Rent is also very expensive and you wont be saving much on 100k even with the tax free incentive. You can drink there if you like a lager but only in specified places and to buy grog you will need to get a licence which can take around 6 weeks.

All in all its fine however I would want a very high wage to consider it.

As far as my "lifestyle" is concerned I am a very straight acting guy. It's not as if I am going to be walking down the street holding hands with my partner.
I'd have to keep my dick in my pants for a year but that's ok. I'm not particularly sexually active at the moment anyway.

Rent is provided so I wouldn't need to pay for that.

Beer also isn't a problem. I like a drink but I am also happy not to. I lived in a dry community in the Northern Territory so am used to that.
 
I've known a few people that worked there. They found it really, really boring. It's pretty much something you'd only do for the money, unless the experience of being in a country where you are completely shut off from the locals and living a very compartmentalised existence appeals to you. So I'd just do the sums.

It's dramatically different from working in most other foreign countries, though. There is bugger all native culture to speak of. There's big shopping malls, a lot of expats, a bunch of loaded Emiratis that live in compounds, and then a bunch of poor sub-continentals and Filipinos living in hastily built slums making it all happen.
 
Yeah, it is a pretty soulless place. Not somewhere you go to work Monday to Friday then explore on the weekends, at least not for very long. There is some interesting engineering & construction, and the weather is nice (part of the year) but you definitely need to make your own fun. It's a bit like Perth really, minus the interesting engineering and construction.:D

If you are a keen traveller it is fairly well located, though. Emirates connects directly to a large number of European, Asian, African & even North/South American destinations, so if the idea of banking good money then taking trips to destinations that you wouldn't normally just pop over to from Australia then it's worth a look.
 
Been here 3 and a half years and in no hurry to come home.
Basically have the opportunity to have a good lifestyle and save some cash.
Alcohol is available (but not cheap in pubs and clubs).
Your lifestyle is not that restricted - just don't drink and drive or get drunk and obnoxious.
The majority of people that get in trouble here bring it on themselves.

There is stuff to do - just more restricted in the summer months (50+ degrees in June/July), most people take their annual leave then anyway.
Drawbacks are obviously being away from family and no live footy (although being a Port supporter that mightn't be such a bad thing lately). Seriously though most sport is covered - 2 AFL games a week, cricket is on live.
All in all life here is what you make of it.
 
ive been thinking of working there myself. question is i dont know where to start in finding an oppurtunity. any recommendations.
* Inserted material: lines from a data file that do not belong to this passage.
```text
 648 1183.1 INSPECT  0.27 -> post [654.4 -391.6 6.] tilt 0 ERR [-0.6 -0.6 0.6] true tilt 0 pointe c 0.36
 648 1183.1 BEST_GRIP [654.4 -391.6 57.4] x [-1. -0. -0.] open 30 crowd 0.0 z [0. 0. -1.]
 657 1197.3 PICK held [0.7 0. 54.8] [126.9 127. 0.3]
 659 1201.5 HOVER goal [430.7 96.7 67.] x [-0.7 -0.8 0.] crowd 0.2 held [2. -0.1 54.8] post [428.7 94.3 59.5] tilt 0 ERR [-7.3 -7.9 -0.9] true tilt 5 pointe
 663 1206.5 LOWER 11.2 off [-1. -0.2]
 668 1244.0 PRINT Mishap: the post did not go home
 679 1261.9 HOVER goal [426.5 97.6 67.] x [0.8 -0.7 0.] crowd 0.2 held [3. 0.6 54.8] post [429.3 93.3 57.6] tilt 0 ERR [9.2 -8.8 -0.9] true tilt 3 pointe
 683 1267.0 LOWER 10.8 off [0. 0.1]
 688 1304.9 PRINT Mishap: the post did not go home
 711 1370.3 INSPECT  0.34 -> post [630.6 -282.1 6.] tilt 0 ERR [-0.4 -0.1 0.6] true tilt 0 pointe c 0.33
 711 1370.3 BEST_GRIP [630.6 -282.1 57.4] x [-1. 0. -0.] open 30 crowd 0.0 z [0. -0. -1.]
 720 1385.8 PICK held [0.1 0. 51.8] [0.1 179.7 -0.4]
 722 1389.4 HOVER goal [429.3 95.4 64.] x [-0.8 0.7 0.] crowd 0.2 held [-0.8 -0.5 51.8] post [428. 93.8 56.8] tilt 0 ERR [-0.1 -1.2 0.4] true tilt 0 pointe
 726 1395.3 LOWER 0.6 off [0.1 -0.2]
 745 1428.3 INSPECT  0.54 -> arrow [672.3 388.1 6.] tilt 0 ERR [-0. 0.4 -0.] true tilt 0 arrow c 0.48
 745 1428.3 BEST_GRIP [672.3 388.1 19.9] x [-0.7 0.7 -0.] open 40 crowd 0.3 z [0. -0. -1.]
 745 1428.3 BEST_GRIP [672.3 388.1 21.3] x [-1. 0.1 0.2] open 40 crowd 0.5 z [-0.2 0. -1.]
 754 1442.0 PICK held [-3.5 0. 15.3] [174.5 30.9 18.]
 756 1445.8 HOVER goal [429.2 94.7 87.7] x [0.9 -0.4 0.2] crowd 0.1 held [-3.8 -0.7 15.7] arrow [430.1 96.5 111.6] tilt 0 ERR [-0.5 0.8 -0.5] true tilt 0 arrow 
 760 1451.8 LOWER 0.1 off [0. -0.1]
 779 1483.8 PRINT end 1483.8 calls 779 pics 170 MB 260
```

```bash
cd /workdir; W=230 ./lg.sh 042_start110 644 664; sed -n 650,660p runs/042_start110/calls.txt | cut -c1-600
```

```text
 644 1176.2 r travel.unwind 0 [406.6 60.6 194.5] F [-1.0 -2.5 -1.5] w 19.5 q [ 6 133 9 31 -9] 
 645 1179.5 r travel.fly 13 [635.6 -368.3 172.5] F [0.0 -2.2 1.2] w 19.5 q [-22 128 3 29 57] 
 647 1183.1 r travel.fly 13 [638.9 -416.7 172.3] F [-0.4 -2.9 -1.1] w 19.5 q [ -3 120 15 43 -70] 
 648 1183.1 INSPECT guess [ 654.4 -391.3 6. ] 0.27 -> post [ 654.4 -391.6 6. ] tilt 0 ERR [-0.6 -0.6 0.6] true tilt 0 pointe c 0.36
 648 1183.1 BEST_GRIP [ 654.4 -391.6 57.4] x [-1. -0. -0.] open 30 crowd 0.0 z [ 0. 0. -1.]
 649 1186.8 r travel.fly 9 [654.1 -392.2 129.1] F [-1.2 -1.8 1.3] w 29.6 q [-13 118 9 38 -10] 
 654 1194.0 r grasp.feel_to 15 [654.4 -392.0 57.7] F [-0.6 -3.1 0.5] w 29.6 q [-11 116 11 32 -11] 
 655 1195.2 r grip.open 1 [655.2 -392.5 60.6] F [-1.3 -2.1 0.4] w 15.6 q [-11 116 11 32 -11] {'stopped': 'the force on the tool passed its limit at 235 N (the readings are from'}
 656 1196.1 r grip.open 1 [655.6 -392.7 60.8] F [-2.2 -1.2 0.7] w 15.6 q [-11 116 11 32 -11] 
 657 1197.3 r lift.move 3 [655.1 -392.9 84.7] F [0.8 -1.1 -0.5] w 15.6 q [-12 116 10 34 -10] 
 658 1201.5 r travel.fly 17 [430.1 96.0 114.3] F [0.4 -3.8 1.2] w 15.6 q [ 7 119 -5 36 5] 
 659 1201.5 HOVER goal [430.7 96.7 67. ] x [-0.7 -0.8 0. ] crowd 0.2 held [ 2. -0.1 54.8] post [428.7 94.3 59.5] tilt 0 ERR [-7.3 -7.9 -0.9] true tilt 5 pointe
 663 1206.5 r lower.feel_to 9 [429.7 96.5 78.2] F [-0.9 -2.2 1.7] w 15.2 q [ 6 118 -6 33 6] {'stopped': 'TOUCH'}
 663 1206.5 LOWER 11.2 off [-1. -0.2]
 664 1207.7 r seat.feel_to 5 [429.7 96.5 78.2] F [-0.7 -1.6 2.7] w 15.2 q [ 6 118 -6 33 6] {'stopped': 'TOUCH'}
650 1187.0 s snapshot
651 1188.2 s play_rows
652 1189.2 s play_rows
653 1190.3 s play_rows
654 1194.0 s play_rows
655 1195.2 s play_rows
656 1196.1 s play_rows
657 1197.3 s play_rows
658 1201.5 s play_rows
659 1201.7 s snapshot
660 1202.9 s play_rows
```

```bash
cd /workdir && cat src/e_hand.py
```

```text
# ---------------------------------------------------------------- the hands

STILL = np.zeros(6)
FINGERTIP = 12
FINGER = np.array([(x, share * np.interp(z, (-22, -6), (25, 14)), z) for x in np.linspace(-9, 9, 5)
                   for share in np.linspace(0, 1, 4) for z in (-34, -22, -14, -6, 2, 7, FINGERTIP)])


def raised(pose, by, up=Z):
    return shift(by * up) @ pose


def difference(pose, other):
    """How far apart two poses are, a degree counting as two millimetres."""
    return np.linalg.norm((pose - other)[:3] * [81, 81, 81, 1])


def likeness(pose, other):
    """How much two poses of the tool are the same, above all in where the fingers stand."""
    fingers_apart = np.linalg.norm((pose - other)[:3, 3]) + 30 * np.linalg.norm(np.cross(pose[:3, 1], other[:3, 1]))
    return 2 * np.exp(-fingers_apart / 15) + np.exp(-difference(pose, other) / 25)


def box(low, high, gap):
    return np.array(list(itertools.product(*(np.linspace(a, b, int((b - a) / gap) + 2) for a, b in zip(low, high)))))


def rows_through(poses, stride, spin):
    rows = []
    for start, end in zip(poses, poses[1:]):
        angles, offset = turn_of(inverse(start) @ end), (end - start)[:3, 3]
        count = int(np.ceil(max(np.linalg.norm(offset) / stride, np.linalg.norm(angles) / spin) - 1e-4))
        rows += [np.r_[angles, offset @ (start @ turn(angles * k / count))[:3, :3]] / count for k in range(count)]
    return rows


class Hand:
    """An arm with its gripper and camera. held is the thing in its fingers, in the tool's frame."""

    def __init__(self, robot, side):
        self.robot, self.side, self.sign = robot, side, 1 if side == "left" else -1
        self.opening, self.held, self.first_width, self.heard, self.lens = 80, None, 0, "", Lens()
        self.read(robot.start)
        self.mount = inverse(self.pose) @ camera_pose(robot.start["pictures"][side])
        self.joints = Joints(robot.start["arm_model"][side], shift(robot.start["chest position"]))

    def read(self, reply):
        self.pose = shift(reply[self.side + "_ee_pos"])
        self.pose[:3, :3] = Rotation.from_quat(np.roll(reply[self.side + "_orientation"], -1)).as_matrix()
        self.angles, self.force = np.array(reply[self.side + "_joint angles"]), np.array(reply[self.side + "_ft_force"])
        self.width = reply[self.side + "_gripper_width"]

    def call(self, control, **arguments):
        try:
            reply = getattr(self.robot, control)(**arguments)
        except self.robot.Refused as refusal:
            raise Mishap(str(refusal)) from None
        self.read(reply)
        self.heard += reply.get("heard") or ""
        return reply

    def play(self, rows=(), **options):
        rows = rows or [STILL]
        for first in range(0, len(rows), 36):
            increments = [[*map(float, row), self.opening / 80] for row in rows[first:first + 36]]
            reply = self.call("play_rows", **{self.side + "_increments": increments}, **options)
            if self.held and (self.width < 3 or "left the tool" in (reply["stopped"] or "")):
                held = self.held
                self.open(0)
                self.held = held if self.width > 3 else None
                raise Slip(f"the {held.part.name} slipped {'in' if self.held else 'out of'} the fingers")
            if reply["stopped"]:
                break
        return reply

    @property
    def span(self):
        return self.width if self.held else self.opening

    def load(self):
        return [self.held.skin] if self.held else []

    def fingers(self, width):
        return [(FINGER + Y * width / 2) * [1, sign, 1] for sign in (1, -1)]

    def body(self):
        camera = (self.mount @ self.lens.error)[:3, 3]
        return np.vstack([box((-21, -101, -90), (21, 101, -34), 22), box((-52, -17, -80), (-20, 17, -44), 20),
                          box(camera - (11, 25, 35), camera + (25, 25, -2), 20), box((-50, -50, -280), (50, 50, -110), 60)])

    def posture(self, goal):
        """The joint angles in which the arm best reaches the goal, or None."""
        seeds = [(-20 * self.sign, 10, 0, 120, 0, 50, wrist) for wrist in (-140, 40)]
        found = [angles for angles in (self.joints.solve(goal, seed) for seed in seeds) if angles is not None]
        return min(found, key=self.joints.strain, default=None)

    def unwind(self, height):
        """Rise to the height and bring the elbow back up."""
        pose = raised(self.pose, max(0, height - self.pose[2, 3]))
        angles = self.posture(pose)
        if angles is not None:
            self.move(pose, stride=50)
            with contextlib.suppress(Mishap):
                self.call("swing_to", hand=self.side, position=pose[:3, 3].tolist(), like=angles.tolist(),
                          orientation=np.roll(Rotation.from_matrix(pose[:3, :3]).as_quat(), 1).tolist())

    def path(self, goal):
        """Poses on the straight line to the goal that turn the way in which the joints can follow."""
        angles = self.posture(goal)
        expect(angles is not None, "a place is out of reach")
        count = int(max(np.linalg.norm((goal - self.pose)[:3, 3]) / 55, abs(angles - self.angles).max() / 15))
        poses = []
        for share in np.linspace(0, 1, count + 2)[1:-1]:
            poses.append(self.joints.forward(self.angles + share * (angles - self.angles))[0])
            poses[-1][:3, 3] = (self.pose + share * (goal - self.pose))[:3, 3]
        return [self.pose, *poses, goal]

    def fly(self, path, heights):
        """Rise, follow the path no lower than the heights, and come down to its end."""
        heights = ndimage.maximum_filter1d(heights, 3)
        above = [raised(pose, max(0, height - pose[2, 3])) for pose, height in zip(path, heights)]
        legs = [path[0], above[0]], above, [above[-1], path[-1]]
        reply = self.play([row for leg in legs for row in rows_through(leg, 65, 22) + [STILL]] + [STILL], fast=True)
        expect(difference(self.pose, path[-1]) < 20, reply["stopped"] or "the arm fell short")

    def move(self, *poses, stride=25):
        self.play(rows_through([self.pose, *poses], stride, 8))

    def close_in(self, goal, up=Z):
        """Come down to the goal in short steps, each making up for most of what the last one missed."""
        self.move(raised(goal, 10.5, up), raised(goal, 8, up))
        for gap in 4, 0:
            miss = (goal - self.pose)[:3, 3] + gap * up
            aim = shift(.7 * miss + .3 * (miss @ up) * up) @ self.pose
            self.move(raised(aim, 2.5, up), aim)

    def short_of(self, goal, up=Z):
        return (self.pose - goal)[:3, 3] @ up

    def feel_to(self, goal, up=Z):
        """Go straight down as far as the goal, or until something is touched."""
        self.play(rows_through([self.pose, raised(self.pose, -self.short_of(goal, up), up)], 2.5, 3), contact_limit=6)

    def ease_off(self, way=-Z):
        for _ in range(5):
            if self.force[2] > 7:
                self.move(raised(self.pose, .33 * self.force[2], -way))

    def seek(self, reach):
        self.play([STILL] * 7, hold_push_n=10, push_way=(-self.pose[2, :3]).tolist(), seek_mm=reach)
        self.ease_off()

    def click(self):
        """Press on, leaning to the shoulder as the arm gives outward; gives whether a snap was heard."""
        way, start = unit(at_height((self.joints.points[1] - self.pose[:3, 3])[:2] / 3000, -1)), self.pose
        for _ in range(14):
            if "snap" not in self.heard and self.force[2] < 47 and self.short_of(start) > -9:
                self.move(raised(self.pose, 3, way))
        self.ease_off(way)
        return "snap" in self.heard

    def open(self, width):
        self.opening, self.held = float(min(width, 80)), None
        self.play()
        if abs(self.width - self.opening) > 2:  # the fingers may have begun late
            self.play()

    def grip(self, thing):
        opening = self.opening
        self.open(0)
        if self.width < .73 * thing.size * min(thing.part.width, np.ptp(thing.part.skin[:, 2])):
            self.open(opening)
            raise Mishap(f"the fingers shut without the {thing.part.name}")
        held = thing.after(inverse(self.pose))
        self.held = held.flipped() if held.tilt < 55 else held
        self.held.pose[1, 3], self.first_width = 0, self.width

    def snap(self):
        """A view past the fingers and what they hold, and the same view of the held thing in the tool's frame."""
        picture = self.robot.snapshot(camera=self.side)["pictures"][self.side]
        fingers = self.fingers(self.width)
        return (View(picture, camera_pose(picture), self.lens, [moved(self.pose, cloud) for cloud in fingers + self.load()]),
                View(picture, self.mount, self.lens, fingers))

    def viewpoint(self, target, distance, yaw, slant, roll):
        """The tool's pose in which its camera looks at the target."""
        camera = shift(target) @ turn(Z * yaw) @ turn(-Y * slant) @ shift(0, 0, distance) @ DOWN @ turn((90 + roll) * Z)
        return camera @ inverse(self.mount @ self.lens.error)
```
as mentioned earlier dubai is probably the most liberal in the middle east after turkey and lebanon so you can pretty much get up to some things as long as you follow the law. i had a uni class mate with me who was from there and you can pretty much get up to anything as long as you dont get caught.
 
ive been thinking of working there myself. question is i dont know where to start in finding an oppurtunity. any recommendations.

as mentioned earlier dubai is probably the most liberal in the middle east after turkey and lebanon so you can pretty much get up to some things as long as you follow the law. i had a uni class mate with me who was from there and you can pretty much get up to anything as long as you dont get caught.
I was fortunate enough to get head hunted for my job here in Dubai so never had to search myself.

Having said that www.bayt.com and www.monstergulf.com will give you a starting point in the region anyway.

As I said previously it is pretty laid back here unless you draw attention to yourself.